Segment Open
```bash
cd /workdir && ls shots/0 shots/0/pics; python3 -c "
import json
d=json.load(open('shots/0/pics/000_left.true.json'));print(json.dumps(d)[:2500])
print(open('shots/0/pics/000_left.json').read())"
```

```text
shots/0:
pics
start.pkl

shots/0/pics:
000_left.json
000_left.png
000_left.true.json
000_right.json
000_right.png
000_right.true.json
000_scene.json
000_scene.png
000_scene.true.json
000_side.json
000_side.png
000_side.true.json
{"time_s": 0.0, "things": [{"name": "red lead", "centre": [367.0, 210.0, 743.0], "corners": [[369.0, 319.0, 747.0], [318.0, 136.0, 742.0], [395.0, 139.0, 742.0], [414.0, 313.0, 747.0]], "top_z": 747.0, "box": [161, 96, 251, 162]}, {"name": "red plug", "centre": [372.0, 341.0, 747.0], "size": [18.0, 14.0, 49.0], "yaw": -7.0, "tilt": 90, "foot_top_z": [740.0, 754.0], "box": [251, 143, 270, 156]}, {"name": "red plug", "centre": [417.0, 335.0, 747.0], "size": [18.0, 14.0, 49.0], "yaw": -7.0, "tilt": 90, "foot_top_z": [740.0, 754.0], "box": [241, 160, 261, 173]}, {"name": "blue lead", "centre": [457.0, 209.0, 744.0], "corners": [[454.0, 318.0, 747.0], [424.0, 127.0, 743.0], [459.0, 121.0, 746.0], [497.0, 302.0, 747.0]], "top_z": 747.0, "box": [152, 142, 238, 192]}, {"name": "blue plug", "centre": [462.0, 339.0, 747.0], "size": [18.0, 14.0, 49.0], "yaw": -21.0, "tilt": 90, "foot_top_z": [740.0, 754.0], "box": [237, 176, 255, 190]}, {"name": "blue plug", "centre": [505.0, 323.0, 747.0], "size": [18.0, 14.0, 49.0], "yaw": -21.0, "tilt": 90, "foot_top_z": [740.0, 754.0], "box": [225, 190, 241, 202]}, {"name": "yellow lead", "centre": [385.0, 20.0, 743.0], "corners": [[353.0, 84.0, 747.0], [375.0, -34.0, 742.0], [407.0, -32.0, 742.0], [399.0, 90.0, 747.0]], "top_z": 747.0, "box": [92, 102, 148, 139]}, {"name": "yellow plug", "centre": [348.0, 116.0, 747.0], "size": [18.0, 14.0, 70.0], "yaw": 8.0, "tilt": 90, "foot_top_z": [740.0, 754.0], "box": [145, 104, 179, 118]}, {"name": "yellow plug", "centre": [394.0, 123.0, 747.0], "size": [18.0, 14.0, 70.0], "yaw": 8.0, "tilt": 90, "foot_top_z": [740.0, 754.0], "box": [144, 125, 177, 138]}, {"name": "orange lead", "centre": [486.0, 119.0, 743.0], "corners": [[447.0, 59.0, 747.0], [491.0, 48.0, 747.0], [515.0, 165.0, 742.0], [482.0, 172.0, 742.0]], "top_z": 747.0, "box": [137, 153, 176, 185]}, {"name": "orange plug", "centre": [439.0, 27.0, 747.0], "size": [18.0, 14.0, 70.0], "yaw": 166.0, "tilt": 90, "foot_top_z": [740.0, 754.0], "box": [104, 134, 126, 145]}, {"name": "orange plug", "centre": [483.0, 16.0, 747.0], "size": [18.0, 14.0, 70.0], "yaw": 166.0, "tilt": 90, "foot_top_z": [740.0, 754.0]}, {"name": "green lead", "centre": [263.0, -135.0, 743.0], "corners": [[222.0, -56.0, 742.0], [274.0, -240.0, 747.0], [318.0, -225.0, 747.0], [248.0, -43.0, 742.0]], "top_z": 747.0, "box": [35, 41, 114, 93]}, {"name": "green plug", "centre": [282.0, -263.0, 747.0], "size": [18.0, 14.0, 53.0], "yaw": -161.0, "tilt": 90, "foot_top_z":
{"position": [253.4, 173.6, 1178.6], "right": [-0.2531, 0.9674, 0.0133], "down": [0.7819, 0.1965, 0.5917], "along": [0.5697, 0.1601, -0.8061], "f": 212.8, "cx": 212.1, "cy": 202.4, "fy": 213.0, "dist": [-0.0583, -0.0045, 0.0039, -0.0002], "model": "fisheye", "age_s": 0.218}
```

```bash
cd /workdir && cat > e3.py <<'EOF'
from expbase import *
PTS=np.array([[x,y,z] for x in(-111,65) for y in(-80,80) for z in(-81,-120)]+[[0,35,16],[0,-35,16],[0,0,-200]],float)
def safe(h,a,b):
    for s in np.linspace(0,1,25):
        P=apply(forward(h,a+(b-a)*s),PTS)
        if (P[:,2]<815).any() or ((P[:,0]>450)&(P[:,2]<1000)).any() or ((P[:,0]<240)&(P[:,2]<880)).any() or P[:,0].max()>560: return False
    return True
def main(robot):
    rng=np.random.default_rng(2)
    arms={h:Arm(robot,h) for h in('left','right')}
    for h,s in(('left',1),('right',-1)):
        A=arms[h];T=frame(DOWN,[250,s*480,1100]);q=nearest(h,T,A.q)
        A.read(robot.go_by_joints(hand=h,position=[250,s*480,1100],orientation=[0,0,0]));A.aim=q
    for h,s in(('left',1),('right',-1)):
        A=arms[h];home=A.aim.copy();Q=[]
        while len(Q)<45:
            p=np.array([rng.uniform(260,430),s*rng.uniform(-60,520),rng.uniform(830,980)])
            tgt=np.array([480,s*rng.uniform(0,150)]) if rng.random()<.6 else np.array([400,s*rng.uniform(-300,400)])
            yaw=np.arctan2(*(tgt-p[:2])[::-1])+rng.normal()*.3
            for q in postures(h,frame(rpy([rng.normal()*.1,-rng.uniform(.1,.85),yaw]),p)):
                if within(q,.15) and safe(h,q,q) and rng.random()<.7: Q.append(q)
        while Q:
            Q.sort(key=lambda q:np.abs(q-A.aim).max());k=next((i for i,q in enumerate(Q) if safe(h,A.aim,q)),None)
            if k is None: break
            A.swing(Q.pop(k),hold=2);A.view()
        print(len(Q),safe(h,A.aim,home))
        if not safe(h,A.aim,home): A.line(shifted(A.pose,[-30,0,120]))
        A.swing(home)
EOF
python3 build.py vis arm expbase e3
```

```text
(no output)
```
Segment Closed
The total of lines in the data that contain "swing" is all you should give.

2